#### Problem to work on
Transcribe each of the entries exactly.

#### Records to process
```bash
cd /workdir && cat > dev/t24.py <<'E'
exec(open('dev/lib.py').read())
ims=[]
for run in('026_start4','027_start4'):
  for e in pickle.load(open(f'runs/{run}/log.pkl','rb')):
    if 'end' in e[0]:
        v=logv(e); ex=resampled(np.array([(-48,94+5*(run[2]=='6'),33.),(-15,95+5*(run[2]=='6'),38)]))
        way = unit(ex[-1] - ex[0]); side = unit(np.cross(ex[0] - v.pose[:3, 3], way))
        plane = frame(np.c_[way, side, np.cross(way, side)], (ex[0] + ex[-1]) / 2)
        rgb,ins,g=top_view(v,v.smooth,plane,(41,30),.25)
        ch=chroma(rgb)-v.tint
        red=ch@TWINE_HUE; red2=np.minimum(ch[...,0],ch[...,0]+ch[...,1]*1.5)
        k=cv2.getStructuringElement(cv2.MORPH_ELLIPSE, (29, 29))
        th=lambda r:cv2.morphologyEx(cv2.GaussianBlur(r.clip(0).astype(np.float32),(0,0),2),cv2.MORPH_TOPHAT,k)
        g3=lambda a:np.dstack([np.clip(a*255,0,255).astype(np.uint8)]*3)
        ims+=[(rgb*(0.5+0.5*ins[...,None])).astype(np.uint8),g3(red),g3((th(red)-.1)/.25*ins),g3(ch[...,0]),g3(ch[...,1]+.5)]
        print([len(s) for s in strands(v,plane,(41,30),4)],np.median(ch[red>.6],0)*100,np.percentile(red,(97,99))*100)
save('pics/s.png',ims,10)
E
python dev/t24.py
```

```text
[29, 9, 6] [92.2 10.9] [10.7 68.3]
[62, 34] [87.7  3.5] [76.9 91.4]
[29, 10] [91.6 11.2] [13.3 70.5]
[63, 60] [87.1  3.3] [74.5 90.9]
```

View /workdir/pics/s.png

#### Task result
```bash
cd /workdir && cat > dev/t24.py <<'E'
exec(open('dev/lib.py').read())
ims=[]
for run in('026_start4','027_start4'):
  for e in pickle.load(open(f'runs/{run}/log.pkl','rb')):
    if 'end' in e[0]:
        v=logv(e); ex=resampled(np.array([(-48,94+5*(run[2]=='6'),33.),(-15,95+5*(run[2]=='6'),38)]))
        way = unit(ex[-1] - ex[0]); side = unit(np.cross(ex[0] - v.pose[:3, 3], way))
        plane = frame(np.c_[way, side, np.cross(way, side)], (ex[0] + ex[-1]) / 2)
        rgb,ins,g=top_view(v,v.smooth,plane,(41,30),.25)
        ch=chroma(rgb)-v.tint
        red=ch@TWINE_HUE; red2=np.minimum(ch[...,0],ch[...,0]+ch[...,1]*1.5)
        k=cv2.getStructuringElement(cv2.MORPH_ELLIPSE, (29, 29))
        th=lambda r:cv2.morphologyEx(cv2.GaussianBlur(r.clip(0).astype(np.float32),(0,0),2),cv2.MORPH_TOPHAT,k)
        g3=lambda a:np.dstack([np.clip(a*255,0,255).astype(np.uint8)]*3)
        ims+=[(rgb*(0.5+0.5*ins[...,None])).astype(np.uint8),g3(red),g3((th(red)-.1)/.25*ins),g3(ch[...,0]),g3(ch[...,1]+.5)]
        print([len(s) for s in strands(v,plane,(41,30),4)],np.median(ch[red>.6],0)*100,np.percentile(red,(97,99))*100)
save('pics/s.png',ims,10)
E
python dev/t24.py
```

```text
[29, 9, 6] [92.2 10.9] [10.7 68.3]
[62, 34] [87.7  3.5] [76.9 91.4]
[29, 10] [91.6 11.2] [13.3 70.5]
[63, 60] [87.1  3.3] [74.5 90.9]
```

View /workdir/pics/s.png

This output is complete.